One explanation for why lower Manhattan's office market is so volatile centers on the shortsighted decisions made by many of its tenants. Investment bank Goldman Sachs is an excellent example. As its payrolls swelled in the late 1990s, the firm bought three development parcels across the river in Jersey City.

Goldman developed a $1.3 billion, 875-foot office tower — the tallest in New Jersey — on one parcel. In 2002, the firm announced plans to transfer its equity sales and trading operations from Manhattan to the new tower in 2003. But the staffers revolted and refused to make the move.

Goldman cut 13% of its workforce during the bear market. Unless the firm expands again, most of its Manhattan employees will fill the new 1.5 million sq. ft. tower in Battery Park City that Goldman plans to break ground on in 2005. Its decision annoyed city officials who questioned why the investment bank didn't plan to occupy space within 7 World Trade Center or the Freedom Tower.
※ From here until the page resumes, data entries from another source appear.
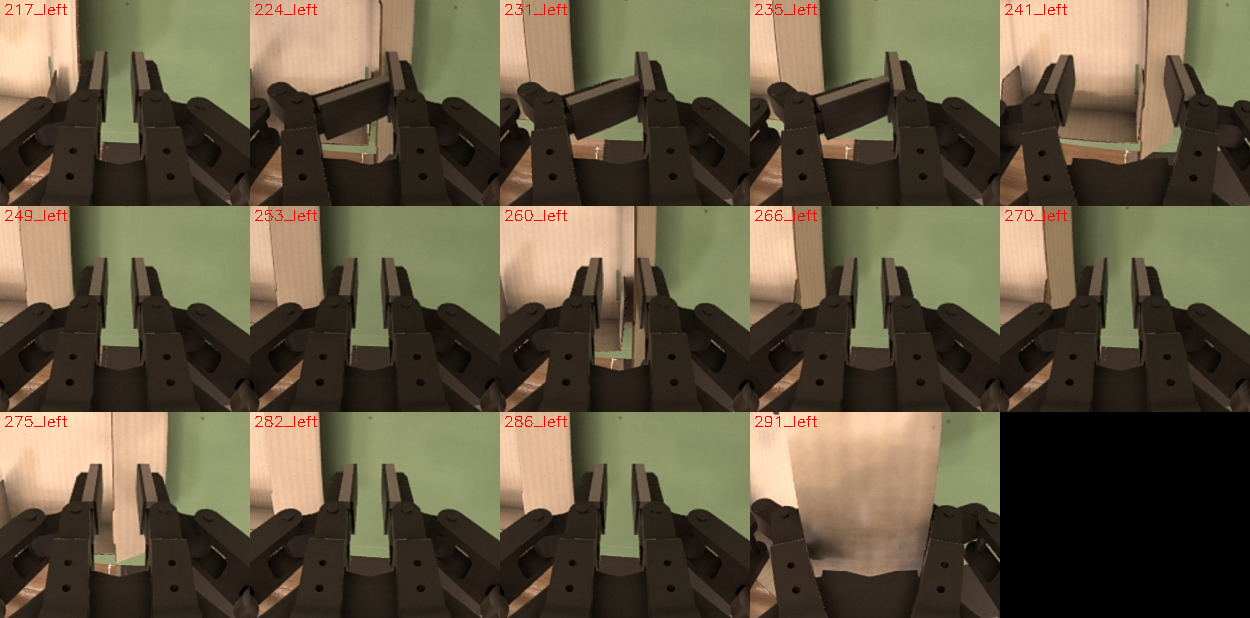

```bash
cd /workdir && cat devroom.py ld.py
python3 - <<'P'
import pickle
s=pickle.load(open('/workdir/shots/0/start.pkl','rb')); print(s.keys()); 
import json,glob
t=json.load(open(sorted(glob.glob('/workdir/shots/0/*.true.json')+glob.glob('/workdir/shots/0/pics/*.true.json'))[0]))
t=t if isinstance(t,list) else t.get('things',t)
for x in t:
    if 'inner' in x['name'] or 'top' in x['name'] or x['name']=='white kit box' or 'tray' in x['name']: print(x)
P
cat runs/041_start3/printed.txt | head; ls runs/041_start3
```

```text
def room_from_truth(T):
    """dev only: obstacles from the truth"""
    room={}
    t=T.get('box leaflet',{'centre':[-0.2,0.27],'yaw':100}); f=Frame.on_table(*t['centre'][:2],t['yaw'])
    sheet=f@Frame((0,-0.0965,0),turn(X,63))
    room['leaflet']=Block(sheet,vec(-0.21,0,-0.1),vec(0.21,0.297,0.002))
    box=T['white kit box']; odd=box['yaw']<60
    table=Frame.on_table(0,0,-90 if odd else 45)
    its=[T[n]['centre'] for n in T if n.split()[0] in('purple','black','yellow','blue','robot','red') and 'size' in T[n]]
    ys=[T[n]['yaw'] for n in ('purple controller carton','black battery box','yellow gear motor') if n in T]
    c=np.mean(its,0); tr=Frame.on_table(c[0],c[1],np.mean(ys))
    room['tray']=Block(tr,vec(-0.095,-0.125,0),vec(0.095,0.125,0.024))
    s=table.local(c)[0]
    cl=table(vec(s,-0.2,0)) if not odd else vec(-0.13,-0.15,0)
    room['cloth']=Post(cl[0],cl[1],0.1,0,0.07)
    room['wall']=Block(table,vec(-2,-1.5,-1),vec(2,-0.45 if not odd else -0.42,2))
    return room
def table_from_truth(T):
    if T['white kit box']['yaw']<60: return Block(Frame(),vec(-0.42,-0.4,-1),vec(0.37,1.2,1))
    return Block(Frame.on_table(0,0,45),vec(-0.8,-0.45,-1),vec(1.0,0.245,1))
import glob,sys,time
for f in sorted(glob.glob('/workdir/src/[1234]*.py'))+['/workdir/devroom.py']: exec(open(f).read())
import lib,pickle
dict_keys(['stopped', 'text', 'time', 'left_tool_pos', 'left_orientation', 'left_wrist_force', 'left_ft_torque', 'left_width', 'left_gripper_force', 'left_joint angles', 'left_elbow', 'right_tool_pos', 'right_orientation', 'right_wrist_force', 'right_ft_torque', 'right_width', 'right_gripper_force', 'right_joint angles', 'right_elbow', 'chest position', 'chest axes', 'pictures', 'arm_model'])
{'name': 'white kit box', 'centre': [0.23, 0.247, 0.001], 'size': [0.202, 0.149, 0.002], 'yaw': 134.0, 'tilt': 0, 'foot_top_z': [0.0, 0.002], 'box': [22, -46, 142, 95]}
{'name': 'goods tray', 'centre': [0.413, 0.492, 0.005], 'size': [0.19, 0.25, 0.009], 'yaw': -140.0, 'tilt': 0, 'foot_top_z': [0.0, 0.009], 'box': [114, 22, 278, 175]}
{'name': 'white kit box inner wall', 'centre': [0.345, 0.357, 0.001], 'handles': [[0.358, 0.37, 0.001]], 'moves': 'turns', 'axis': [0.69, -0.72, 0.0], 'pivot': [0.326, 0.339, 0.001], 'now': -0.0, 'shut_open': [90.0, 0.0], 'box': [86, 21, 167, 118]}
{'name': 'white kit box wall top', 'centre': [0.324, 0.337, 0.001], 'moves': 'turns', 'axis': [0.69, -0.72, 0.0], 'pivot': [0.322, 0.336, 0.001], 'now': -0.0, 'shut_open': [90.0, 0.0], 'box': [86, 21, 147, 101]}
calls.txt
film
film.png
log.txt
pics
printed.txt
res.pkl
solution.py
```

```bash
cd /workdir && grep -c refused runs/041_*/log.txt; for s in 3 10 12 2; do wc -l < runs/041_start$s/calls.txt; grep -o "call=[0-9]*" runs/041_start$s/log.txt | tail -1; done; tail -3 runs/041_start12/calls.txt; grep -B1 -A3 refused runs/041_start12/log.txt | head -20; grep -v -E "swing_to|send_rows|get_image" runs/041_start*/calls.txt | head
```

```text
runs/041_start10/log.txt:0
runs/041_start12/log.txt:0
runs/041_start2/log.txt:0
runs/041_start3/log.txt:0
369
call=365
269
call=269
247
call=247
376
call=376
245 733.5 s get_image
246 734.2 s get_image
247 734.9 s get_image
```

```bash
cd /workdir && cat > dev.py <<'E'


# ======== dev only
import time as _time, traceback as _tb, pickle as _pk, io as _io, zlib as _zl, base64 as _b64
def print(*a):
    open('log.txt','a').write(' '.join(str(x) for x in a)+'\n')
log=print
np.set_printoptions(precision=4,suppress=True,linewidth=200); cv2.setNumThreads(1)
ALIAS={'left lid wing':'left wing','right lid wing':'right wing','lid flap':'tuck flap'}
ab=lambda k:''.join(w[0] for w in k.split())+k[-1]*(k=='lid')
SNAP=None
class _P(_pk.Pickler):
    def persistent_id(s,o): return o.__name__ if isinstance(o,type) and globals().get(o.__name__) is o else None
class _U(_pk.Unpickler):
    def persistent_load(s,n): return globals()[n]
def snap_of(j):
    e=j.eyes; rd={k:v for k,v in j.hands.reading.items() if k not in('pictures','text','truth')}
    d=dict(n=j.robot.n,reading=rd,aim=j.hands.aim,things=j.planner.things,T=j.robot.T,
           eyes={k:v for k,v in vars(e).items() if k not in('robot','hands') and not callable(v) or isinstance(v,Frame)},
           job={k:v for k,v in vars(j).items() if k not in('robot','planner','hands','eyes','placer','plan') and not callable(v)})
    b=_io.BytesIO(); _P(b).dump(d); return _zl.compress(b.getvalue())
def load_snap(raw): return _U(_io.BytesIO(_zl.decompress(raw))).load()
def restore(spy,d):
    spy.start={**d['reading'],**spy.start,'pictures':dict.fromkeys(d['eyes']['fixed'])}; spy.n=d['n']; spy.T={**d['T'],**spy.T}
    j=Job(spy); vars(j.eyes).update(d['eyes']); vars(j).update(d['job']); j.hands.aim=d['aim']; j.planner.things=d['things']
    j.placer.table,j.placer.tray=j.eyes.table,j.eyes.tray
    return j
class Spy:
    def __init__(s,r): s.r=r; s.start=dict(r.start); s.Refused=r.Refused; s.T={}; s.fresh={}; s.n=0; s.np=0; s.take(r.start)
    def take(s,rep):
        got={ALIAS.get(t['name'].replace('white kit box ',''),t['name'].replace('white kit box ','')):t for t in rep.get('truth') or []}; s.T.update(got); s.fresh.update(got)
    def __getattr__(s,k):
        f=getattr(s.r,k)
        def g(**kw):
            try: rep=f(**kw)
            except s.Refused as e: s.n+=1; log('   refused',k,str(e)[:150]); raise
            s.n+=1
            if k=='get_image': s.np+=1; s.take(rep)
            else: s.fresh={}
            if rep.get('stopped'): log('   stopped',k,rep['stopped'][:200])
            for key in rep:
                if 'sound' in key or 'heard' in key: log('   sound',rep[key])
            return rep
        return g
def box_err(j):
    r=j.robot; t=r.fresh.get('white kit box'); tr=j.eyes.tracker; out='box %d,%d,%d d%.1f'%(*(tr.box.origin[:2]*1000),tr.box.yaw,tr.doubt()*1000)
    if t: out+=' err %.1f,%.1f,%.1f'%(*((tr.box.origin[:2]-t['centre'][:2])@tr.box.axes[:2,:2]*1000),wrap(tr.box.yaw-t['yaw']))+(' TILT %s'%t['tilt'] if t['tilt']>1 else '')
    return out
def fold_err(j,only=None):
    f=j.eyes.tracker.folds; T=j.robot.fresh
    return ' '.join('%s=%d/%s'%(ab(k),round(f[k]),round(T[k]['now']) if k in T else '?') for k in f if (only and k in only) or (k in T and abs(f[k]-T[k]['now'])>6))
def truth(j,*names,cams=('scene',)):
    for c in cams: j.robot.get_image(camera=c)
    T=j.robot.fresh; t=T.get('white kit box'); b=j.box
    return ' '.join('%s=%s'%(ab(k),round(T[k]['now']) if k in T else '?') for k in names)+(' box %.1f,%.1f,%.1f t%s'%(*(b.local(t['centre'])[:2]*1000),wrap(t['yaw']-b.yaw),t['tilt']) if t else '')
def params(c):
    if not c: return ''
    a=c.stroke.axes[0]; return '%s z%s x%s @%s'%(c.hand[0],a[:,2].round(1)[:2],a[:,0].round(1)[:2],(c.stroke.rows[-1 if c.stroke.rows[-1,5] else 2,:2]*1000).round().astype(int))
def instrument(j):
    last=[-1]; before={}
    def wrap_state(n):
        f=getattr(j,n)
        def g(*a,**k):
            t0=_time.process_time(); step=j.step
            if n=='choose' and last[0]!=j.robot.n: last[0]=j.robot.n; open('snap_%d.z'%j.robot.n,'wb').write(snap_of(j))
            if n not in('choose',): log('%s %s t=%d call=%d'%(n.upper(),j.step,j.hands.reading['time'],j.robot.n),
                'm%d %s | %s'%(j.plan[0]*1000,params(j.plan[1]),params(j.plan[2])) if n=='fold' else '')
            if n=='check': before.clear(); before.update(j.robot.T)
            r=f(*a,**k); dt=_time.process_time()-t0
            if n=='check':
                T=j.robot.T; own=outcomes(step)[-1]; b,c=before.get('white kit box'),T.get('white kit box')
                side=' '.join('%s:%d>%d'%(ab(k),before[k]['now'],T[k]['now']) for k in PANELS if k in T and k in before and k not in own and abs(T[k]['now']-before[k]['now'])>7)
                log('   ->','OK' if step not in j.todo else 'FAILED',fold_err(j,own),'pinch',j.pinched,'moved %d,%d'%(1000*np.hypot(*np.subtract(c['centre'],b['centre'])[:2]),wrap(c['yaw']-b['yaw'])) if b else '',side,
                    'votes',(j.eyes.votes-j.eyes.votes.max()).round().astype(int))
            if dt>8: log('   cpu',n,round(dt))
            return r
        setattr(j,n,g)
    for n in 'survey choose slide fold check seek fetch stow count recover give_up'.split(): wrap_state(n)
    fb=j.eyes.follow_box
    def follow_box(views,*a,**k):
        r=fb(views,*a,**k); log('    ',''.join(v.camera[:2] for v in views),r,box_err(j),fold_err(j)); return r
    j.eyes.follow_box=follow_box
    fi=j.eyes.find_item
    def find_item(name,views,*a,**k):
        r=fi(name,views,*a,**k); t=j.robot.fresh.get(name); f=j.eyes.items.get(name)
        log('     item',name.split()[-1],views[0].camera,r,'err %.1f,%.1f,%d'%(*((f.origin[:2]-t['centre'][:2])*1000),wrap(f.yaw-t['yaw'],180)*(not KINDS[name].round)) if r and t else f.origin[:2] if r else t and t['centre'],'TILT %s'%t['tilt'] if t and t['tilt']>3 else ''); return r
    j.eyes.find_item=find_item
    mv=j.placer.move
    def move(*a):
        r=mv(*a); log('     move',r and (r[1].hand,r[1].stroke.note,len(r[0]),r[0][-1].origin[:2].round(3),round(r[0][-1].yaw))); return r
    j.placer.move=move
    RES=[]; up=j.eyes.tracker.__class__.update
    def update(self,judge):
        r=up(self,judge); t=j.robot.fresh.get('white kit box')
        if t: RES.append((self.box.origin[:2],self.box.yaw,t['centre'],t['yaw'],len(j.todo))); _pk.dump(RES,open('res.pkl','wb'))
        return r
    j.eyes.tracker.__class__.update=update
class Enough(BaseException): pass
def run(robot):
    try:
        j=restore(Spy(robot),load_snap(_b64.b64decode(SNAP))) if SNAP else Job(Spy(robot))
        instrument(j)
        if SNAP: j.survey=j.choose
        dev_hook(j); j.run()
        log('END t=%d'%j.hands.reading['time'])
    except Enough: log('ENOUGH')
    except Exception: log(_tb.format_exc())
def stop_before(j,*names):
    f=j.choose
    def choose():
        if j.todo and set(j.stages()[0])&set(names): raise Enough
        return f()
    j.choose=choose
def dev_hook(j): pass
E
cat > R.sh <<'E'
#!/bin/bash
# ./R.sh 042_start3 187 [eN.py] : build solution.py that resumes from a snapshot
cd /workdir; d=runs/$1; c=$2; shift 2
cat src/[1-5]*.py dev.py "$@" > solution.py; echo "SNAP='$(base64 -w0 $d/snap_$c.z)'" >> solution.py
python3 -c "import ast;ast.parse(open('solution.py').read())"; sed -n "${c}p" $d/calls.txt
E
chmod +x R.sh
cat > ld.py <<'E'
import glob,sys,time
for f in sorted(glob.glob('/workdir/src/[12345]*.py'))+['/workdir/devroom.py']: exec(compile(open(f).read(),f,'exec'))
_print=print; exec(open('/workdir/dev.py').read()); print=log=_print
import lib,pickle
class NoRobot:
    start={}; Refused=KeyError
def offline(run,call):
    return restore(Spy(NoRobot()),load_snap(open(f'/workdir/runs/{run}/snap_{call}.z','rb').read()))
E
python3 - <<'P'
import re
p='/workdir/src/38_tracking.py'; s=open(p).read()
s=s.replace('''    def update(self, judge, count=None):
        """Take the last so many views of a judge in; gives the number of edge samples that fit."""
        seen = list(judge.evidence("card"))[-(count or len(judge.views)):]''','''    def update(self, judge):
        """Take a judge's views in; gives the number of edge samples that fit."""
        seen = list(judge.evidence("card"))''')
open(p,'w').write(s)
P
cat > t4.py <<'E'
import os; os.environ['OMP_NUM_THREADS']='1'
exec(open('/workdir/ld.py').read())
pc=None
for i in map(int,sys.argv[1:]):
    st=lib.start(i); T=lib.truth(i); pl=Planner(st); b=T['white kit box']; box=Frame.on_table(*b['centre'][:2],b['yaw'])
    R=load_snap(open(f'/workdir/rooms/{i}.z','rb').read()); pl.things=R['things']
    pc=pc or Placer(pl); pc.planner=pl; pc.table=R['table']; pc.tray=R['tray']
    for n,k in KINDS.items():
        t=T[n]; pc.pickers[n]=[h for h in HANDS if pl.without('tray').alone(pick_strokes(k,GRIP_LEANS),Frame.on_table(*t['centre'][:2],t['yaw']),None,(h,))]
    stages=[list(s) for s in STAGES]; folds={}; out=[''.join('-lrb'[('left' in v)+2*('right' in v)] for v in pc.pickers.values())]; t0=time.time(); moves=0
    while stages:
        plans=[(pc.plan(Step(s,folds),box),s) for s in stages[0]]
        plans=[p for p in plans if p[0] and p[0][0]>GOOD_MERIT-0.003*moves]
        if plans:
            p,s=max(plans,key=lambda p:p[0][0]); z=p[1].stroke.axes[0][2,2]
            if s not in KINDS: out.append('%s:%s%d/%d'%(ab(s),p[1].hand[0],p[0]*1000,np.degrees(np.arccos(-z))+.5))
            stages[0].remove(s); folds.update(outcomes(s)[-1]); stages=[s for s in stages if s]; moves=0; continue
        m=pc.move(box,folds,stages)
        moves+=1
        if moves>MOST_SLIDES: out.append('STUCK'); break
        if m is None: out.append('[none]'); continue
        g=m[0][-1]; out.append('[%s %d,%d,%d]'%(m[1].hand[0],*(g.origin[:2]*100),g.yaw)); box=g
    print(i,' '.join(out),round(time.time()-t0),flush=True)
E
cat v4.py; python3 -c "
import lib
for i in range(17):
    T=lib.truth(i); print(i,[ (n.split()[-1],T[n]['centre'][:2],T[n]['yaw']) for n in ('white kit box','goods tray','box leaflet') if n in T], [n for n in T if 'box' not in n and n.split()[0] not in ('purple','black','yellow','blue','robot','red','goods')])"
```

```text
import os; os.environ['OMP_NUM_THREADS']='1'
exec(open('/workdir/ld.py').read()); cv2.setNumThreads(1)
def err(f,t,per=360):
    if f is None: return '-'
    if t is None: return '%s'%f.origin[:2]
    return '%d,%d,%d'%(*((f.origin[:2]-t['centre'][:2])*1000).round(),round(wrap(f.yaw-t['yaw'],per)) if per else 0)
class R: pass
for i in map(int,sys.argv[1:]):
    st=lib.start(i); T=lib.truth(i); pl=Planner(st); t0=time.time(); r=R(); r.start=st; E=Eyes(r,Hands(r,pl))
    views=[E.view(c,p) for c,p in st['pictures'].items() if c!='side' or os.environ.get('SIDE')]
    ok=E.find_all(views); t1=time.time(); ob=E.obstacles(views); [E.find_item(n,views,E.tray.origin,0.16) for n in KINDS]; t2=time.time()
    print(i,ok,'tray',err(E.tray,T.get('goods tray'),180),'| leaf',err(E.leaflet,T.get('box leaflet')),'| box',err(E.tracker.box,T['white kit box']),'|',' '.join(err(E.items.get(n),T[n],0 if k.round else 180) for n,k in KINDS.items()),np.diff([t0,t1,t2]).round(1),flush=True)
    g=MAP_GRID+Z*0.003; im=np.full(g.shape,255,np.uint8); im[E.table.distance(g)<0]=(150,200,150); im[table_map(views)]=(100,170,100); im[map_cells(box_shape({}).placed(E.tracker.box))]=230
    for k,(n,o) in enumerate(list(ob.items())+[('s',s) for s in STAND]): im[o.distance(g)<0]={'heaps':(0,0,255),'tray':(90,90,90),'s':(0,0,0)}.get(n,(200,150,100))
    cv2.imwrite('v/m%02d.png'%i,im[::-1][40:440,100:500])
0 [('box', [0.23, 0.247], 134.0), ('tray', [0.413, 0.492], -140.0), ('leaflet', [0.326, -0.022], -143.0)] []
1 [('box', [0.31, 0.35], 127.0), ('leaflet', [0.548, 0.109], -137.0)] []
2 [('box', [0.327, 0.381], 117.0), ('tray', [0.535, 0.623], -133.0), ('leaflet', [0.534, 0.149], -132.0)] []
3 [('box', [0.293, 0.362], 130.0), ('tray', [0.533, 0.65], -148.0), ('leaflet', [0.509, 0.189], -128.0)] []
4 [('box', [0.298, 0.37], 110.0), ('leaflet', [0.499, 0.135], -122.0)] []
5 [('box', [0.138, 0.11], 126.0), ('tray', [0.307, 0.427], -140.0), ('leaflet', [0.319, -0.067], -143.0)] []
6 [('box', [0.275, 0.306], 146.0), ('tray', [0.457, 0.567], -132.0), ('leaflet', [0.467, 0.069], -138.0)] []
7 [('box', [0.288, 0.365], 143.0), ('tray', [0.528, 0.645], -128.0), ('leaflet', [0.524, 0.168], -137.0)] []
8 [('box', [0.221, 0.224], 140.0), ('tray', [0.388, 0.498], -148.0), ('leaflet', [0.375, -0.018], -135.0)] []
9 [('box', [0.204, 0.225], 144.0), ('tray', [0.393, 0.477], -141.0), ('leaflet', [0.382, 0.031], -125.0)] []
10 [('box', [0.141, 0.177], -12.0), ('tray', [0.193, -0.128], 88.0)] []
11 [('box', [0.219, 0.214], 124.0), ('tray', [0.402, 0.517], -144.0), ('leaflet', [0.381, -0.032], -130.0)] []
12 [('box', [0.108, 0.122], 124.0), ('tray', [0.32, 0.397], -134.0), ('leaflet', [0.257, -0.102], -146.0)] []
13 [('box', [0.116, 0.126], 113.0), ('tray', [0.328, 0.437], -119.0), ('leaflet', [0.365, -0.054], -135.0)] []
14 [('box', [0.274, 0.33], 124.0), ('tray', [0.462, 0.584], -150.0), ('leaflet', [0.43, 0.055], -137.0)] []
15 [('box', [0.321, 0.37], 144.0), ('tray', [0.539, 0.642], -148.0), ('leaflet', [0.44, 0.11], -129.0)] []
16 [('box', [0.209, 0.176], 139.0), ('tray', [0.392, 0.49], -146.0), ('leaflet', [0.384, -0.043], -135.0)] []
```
A Goldman spokesperson did not return calls for comment on the firm's real estate plans.

Goldman Sachs' enigmatic approach to real estate may be unusual among financial firms, but it does illustrate the risks of relying too heavily on Wall Street. “These finance firms are very good at making the gross revenues, but they have never been that great at running their own business,” says Lawrence Fiedler, a professor at New York University's Real Estate Institute. Despite Goldman's plans to remain in lower Manhattan, Fiedler believes that many Wall Street firms will continue to expand outside the city.

Glass Half Full

Yet market instability is a relative term. Andy Peretz, an executive director at Cushman & Wakefield, believes that the volatile downtown leasing cycle will help the market's ultimate recovery. “There's a real misunderstanding that there will be a glut downtown,” says Peretz.

“Everyone thought that downtown was over after 9/11, and they were wrong,” he says. “If you look at the cycles, you realize how hard it is to predict where the market will be in a matter of years. In 2000, every available space had multiple bids on it and vacancy was very tight.” Peretz believes that leasing demand will return to the market as these new towers are introduced to the market. He is counting on the three-year lag between the opening of 7 World Trade Center in early 2006 and the Freedom Tower in 2009 to help the market absorb the space.

Meanwhile, more residential conversions should also help trim the existing excess office supply. Roughly 3.4 million sq. ft. of downtown office space was converted to residential between the beginning of 2001 and the end of the third quarter of 2004. Cushman & Wakefield projects that 4 million sq. ft. of additional office space will be converted to residential units in the next few years.

Growth of the residential community in lower Manhattan and new amenities, such as a vastly improved transportation infrastructure and new retail, dining and performing arts venues around Ground Zero, should make the area more attractive in coming years. Meanwhile, the downtown office market has one huge advantage over midtown: price. Average downtown asking rents were around $32 per sq. ft. in November 2004, compared with an average of $52 per sq. ft. in midtown, according to Newmark.

“The thing that will lure tenants down from midtown is pricing,” says Peretz. “It's just so much cheaper to lease space downtown, and cost is a major consideration for tenants.”

NYU's Fiedler agrees. He also points out that the new towers in lower Manhattan could be the best deals in town. Since Silverstein is building with insurance proceeds, he can offer incredibly low rents. Fiedler is also convinced that the plans for a new transportation hub will make the area competitive with midtown once again. “The transportation in lower Manhattan will ultimately be on the level of Grand Central and Penn Station,” says Fiedler. “It will be the city's largest transportation hub.”